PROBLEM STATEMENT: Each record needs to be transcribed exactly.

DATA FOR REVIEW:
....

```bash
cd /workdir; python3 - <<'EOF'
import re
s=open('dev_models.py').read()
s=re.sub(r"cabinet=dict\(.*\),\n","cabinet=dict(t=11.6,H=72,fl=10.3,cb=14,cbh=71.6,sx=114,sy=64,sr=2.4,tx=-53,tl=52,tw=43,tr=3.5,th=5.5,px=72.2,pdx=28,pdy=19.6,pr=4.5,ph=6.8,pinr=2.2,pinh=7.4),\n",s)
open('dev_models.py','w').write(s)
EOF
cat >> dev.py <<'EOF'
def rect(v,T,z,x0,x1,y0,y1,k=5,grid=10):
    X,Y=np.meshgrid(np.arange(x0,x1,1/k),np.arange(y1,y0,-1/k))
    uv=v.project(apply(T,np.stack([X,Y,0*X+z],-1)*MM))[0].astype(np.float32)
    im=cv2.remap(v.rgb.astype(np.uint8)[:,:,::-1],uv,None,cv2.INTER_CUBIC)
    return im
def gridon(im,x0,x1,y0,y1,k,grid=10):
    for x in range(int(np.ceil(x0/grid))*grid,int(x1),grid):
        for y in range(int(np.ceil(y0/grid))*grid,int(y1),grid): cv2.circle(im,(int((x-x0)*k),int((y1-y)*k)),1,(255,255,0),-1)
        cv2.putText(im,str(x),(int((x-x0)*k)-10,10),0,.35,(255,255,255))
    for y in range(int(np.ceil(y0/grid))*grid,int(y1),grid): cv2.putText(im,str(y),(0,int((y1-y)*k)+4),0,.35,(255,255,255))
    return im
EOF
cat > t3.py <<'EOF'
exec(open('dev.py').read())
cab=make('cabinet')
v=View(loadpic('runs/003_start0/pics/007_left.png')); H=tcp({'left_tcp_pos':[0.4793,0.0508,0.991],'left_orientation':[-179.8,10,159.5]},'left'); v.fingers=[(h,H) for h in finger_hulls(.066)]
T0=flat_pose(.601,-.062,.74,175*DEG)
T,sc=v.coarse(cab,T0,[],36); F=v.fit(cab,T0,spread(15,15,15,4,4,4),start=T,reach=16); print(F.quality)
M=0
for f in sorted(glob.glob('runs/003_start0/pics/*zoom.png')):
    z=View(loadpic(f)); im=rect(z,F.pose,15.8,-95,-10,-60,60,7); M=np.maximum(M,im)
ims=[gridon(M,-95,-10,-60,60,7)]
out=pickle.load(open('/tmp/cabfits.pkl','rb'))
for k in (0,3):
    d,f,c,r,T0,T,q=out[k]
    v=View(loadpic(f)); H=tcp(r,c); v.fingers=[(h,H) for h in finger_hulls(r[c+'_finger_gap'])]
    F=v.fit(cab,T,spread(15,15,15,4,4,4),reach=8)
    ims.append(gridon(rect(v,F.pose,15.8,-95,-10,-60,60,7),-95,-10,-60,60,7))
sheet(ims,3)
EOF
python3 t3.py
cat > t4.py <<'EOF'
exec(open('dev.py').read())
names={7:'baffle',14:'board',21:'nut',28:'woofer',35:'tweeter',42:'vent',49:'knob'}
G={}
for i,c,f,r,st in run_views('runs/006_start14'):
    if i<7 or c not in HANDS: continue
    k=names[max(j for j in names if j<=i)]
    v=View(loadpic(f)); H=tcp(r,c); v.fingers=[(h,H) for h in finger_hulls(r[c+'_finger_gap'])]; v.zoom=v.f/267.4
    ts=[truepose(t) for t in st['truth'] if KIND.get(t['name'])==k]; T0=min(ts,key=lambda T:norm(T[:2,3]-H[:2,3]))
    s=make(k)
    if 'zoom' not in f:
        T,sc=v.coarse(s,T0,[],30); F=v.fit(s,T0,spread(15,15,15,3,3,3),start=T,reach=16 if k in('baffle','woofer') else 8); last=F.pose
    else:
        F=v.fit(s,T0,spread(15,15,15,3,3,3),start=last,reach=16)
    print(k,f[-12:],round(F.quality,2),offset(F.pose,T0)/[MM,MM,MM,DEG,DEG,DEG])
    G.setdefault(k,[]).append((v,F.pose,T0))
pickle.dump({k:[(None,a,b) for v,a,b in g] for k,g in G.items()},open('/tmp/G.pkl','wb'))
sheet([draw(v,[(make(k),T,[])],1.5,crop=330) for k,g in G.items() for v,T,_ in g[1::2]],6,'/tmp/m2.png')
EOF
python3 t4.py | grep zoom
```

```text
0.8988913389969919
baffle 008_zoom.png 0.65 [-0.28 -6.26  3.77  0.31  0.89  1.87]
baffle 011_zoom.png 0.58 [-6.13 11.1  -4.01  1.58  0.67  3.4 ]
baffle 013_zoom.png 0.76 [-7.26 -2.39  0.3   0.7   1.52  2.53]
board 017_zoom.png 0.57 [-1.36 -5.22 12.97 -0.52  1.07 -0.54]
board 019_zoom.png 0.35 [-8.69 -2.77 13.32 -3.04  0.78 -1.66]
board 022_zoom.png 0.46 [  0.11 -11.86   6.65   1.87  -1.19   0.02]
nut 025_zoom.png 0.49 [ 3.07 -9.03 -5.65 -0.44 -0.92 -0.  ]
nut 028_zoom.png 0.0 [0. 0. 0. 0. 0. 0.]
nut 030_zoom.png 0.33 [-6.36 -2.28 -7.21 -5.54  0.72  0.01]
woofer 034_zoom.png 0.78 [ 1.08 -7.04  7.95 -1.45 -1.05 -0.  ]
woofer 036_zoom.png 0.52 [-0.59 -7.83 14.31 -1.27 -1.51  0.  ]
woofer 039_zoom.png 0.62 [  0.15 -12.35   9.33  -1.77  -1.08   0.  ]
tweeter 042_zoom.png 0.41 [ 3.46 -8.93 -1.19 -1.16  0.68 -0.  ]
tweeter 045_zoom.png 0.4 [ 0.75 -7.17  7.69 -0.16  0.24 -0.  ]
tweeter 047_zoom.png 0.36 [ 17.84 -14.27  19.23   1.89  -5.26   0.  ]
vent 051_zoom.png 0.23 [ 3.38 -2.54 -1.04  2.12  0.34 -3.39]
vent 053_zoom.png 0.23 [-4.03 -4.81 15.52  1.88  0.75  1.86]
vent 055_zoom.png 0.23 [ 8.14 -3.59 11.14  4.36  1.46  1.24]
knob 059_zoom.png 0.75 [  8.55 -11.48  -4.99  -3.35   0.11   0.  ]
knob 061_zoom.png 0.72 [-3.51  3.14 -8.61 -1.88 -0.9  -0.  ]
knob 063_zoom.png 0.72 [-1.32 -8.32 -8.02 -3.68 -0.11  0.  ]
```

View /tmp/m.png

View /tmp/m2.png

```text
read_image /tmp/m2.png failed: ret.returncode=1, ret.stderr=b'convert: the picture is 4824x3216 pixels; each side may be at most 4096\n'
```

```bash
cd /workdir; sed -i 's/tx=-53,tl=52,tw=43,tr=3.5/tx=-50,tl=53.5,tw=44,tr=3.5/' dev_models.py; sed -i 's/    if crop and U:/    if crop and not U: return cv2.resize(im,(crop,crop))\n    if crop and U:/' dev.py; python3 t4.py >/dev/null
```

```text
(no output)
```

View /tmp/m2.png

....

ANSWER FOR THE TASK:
```bash
cd /workdir; python3 - <<'EOF'
import re
s=open('dev_models.py').read()
s=re.sub(r"cabinet=dict\(.*\),\n","cabinet=dict(t=11.6,H=72,fl=10.3,cb=14,cbh=71.6,sx=114,sy=64,sr=2.4,tx=-53,tl=52,tw=43,tr=3.5,th=5.5,px=72.2,pdx=28,pdy=19.6,pr=4.5,ph=6.8,pinr=2.2,pinh=7.4),\n",s)
open('dev_models.py','w').write(s)
EOF
cat >> dev.py <<'EOF'
def rect(v,T,z,x0,x1,y0,y1,k=5,grid=10):
    X,Y=np.meshgrid(np.arange(x0,x1,1/k),np.arange(y1,y0,-1/k))
    uv=v.project(apply(T,np.stack([X,Y,0*X+z],-1)*MM))[0].astype(np.float32)
    im=cv2.remap(v.rgb.astype(np.uint8)[:,:,::-1],uv,None,cv2.INTER_CUBIC)
    return im
def gridon(im,x0,x1,y0,y1,k,grid=10):
    for x in range(int(np.ceil(x0/grid))*grid,int(x1),grid):
        for y in range(int(np.ceil(y0/grid))*grid,int(y1),grid): cv2.circle(im,(int((x-x0)*k),int((y1-y)*k)),1,(255,255,0),-1)
        cv2.putText(im,str(x),(int((x-x0)*k)-10,10),0,.35,(255,255,255))
    for y in range(int(np.ceil(y0/grid))*grid,int(y1),grid): cv2.putText(im,str(y),(0,int((y1-y)*k)+4),0,.35,(255,255,255))
    return im
EOF
cat > t3.py <<'EOF'
exec(open('dev.py').read())
cab=make('cabinet')
v=View(loadpic('runs/003_start0/pics/007_left.png')); H=tcp({'left_tcp_pos':[0.4793,0.0508,0.991],'left_orientation':[-179.8,10,159.5]},'left'); v.fingers=[(h,H) for h in finger_hulls(.066)]
T0=flat_pose(.601,-.062,.74,175*DEG)
T,sc=v.coarse(cab,T0,[],36); F=v.fit(cab,T0,spread(15,15,15,4,4,4),start=T,reach=16); print(F.quality)
M=0
for f in sorted(glob.glob('runs/003_start0/pics/*zoom.png')):
    z=View(loadpic(f)); im=rect(z,F.pose,15.8,-95,-10,-60,60,7); M=np.maximum(M,im)
ims=[gridon(M,-95,-10,-60,60,7)]
out=pickle.load(open('/tmp/cabfits.pkl','rb'))
for k in (0,3):
    d,f,c,r,T0,T,q=out[k]
    v=View(loadpic(f)); H=tcp(r,c); v.fingers=[(h,H) for h in finger_hulls(r[c+'_finger_gap'])]
    F=v.fit(cab,T,spread(15,15,15,4,4,4),reach=8)
    ims.append(gridon(rect(v,F.pose,15.8,-95,-10,-60,60,7),-95,-10,-60,60,7))
sheet(ims,3)
EOF
python3 t3.py
cat > t4.py <<'EOF'
exec(open('dev.py').read())
names={7:'baffle',14:'board',21:'nut',28:'woofer',35:'tweeter',42:'vent',49:'knob'}
G={}
for i,c,f,r,st in run_views('runs/006_start14'):
    if i<7 or c not in HANDS: continue
    k=names[max(j for j in names if j<=i)]
    v=View(loadpic(f)); H=tcp(r,c); v.fingers=[(h,H) for h in finger_hulls(r[c+'_finger_gap'])]; v.zoom=v.f/267.4
    ts=[truepose(t) for t in st['truth'] if KIND.get(t['name'])==k]; T0=min(ts,key=lambda T:norm(T[:2,3]-H[:2,3]))
    s=make(k)
    if 'zoom' not in f:
        T,sc=v.coarse(s,T0,[],30); F=v.fit(s,T0,spread(15,15,15,3,3,3),start=T,reach=16 if k in('baffle','woofer') else 8); last=F.pose
    else:
        F=v.fit(s,T0,spread(15,15,15,3,3,3),start=last,reach=16)
    print(k,f[-12:],round(F.quality,2),offset(F.pose,T0)/[MM,MM,MM,DEG,DEG,DEG])
    G.setdefault(k,[]).append((v,F.pose,T0))
pickle.dump({k:[(None,a,b) for v,a,b in g] for k,g in G.items()},open('/tmp/G.pkl','wb'))
sheet([draw(v,[(make(k),T,[])],1.5,crop=330) for k,g in G.items() for v,T,_ in g[1::2]],6,'/tmp/m2.png')
EOF
python3 t4.py | grep zoom
```

```text
0.8988913389969919
baffle 008_zoom.png 0.65 [-0.28 -6.26  3.77  0.31  0.89  1.87]
baffle 011_zoom.png 0.58 [-6.13 11.1  -4.01  1.58  0.67  3.4 ]
baffle 013_zoom.png 0.76 [-7.26 -2.39  0.3   0.7   1.52  2.53]
board 017_zoom.png 0.57 [-1.36 -5.22 12.97 -0.52  1.07 -0.54]
board 019_zoom.png 0.35 [-8.69 -2.77 13.32 -3.04  0.78 -1.66]
board 022_zoom.png 0.46 [  0.11 -11.86   6.65   1.87  -1.19   0.02]
nut 025_zoom.png 0.49 [ 3.07 -9.03 -5.65 -0.44 -0.92 -0.  ]
nut 028_zoom.png 0.0 [0. 0. 0. 0. 0. 0.]
nut 030_zoom.png 0.33 [-6.36 -2.28 -7.21 -5.54  0.72  0.01]
woofer 034_zoom.png 0.78 [ 1.08 -7.04  7.95 -1.45 -1.05 -0.  ]
woofer 036_zoom.png 0.52 [-0.59 -7.83 14.31 -1.27 -1.51  0.  ]
woofer 039_zoom.png 0.62 [  0.15 -12.35   9.33  -1.77  -1.08   0.  ]
tweeter 042_zoom.png 0.41 [ 3.46 -8.93 -1.19 -1.16  0.68 -0.  ]
tweeter 045_zoom.png 0.4 [ 0.75 -7.17  7.69 -0.16  0.24 -0.  ]
tweeter 047_zoom.png 0.36 [ 17.84 -14.27  19.23   1.89  -5.26   0.  ]
vent 051_zoom.png 0.23 [ 3.38 -2.54 -1.04  2.12  0.34 -3.39]
vent 053_zoom.png 0.23 [-4.03 -4.81 15.52  1.88  0.75  1.86]
vent 055_zoom.png 0.23 [ 8.14 -3.59 11.14  4.36  1.46  1.24]
knob 059_zoom.png 0.75 [  8.55 -11.48  -4.99  -3.35   0.11   0.  ]
knob 061_zoom.png 0.72 [-3.51  3.14 -8.61 -1.88 -0.9  -0.  ]
knob 063_zoom.png 0.72 [-1.32 -8.32 -8.02 -3.68 -0.11  0.  ]
```

View /tmp/m.png

View /tmp/m2.png

```text
read_image /tmp/m2.png failed: ret.returncode=1, ret.stderr=b'convert: the picture is 4824x3216 pixels; each side may be at most 4096\n'
```

```bash
cd /workdir; sed -i 's/tx=-53,tl=52,tw=43,tr=3.5/tx=-50,tl=53.5,tw=44,tr=3.5/' dev_models.py; sed -i 's/    if crop and U:/    if crop and not U: return cv2.resize(im,(crop,crop))\n    if crop and U:/' dev.py; python3 t4.py >/dev/null
```

```text
(no output)
```

View /tmp/m2.png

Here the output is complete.